6. WY Negative (10 reps)
Focus on keeping your shoulder blades pulled back as you pull your hands toward your face and then extend overhead.
7. Overhead holds (2-3 minutes)
As your shoulders get stronger and you want to start incorporating more advanced stability drills, two of my favorites are wall-facing handstand holds and overhead holds using a PVC pipe with kettlebells looped in bands hanging from the ends. For both the handstand and PVC overhead holds, try to accumulate a total of two minutes, resting as needed. Start with light kettlebells and work up in weight as you get stronger.
It’s important to remember not to wait until you have shoulder issues to work on your shoulder health. These are all exercises that should be done not only as rehab after an injury, but as “prehab” to prevent injury and correct some of the poor posture you’ve accumulated throughout the day. While adding these exercises into my warm-ups has allowed me to be able to snatch, kip, butterfly, and jerk pain free, the mechanism of my shoulder injury may not be the same as someone else.

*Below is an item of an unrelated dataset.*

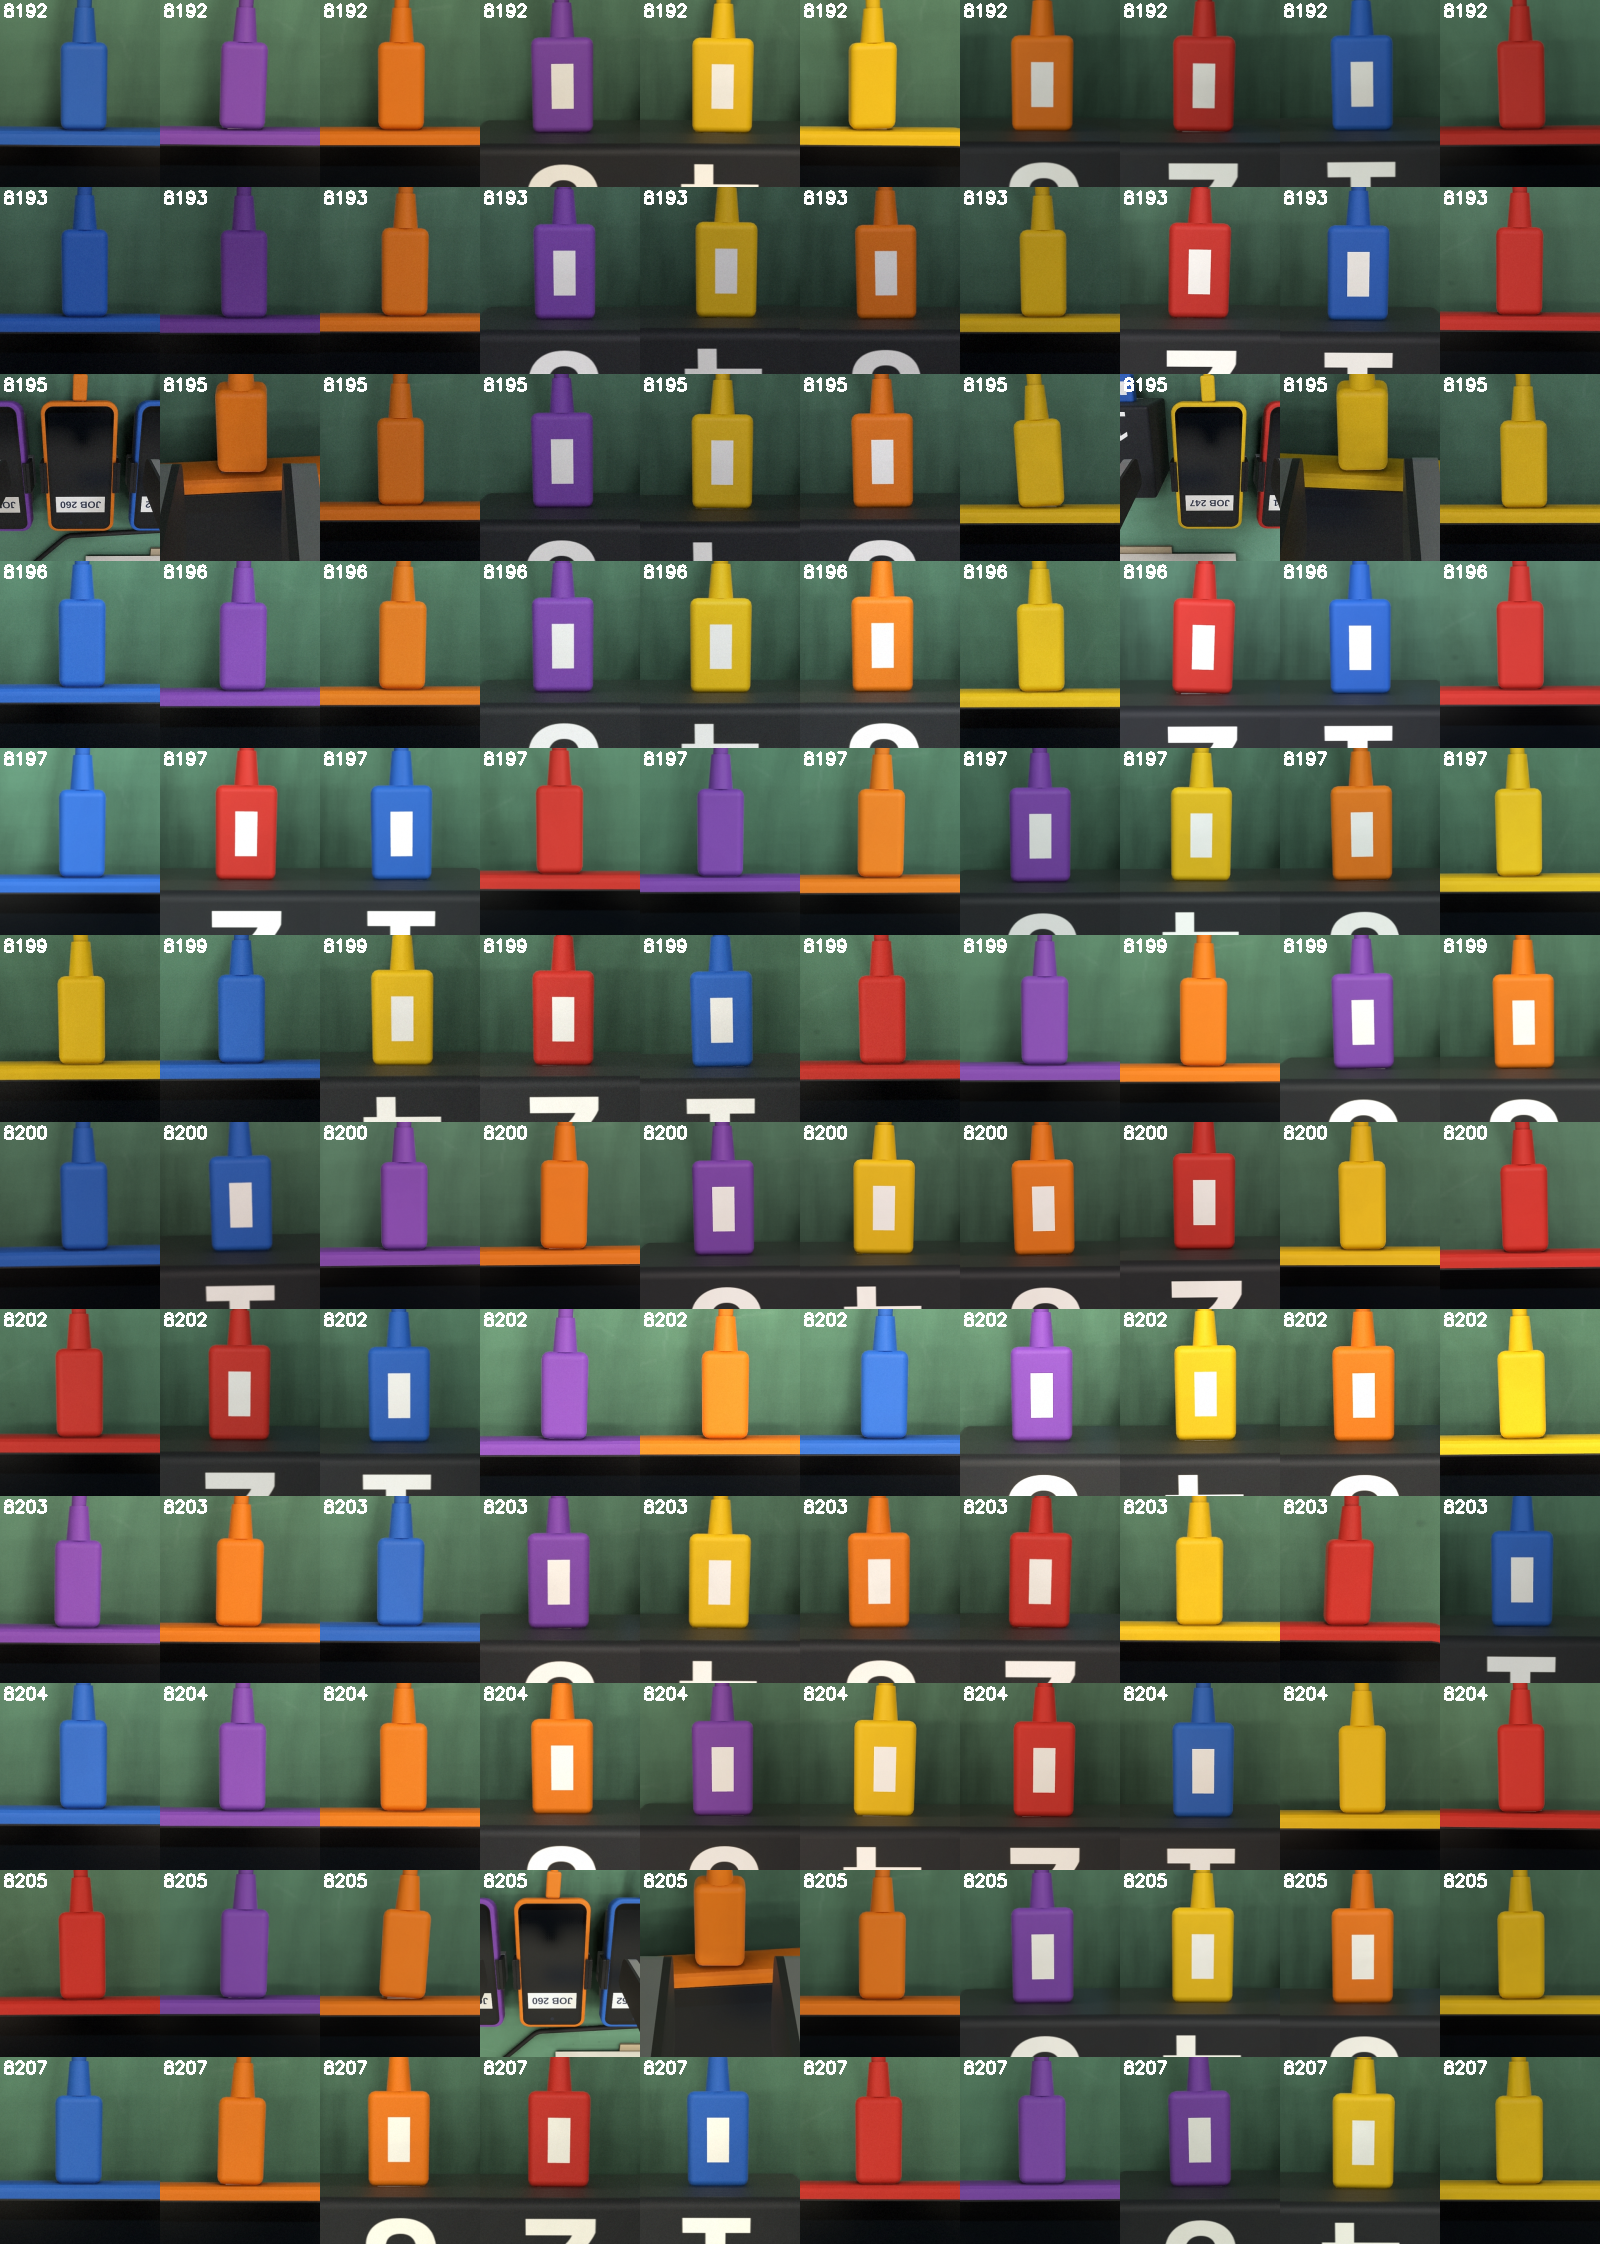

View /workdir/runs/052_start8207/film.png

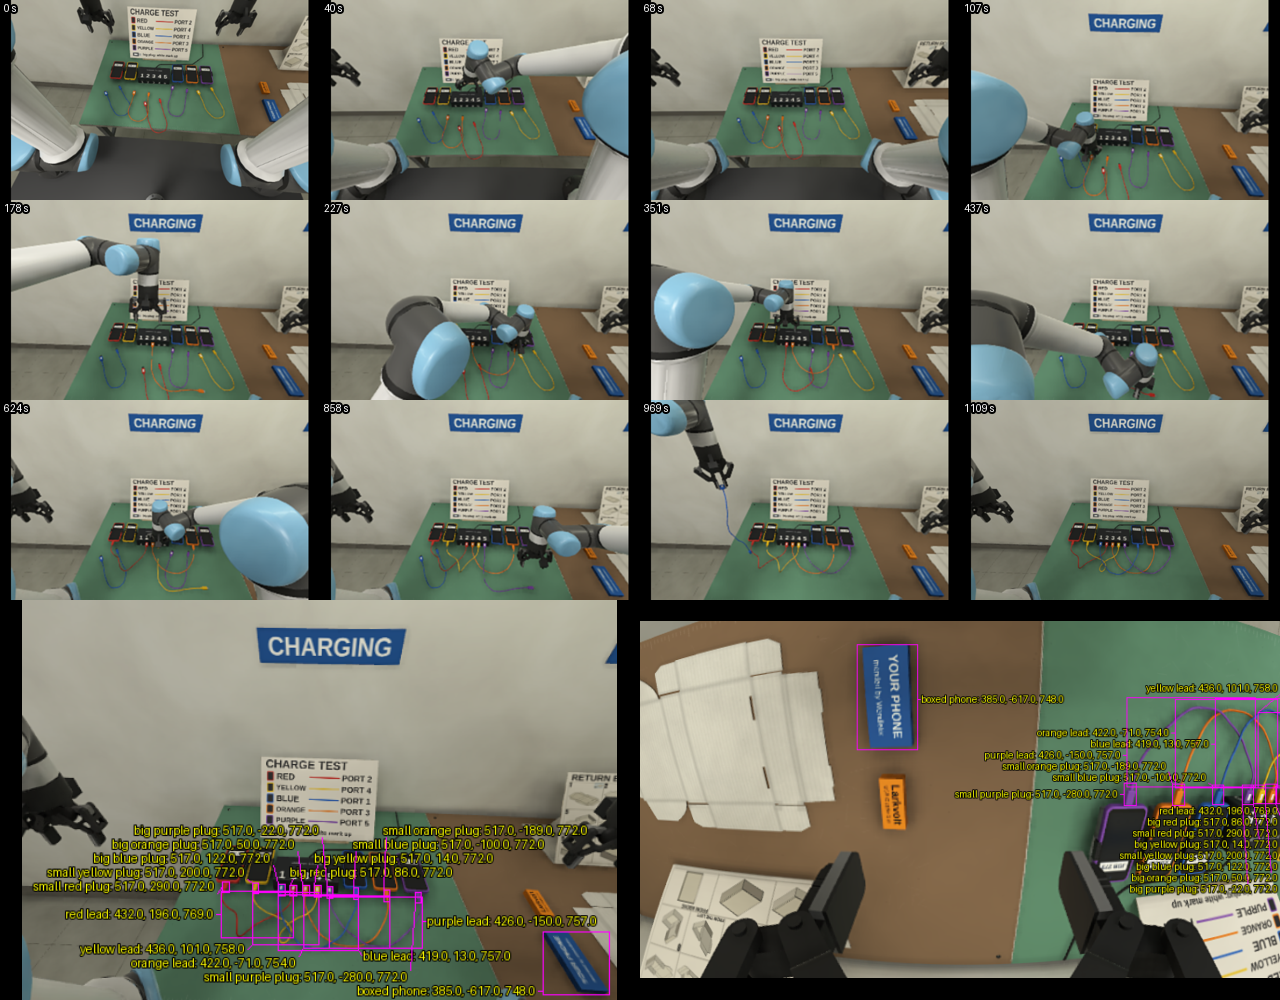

Kipping too soon doesn’t mean that you are definitely going to develop shoulder pain. But it’s important to understand that in doing so you are just adding unnecessary stress to your joints that, if you aren’t proactively working on your stability, may contribute to injury down the line. As Julien Pineau would explain, the competition is how I injured myself and golfing is how my dad injured himself — but not why the injuries occurred. If you continue to have pain or weakness and don’t see any improvement after a few weeks, then always seek treatment from a doctor or physical therapist.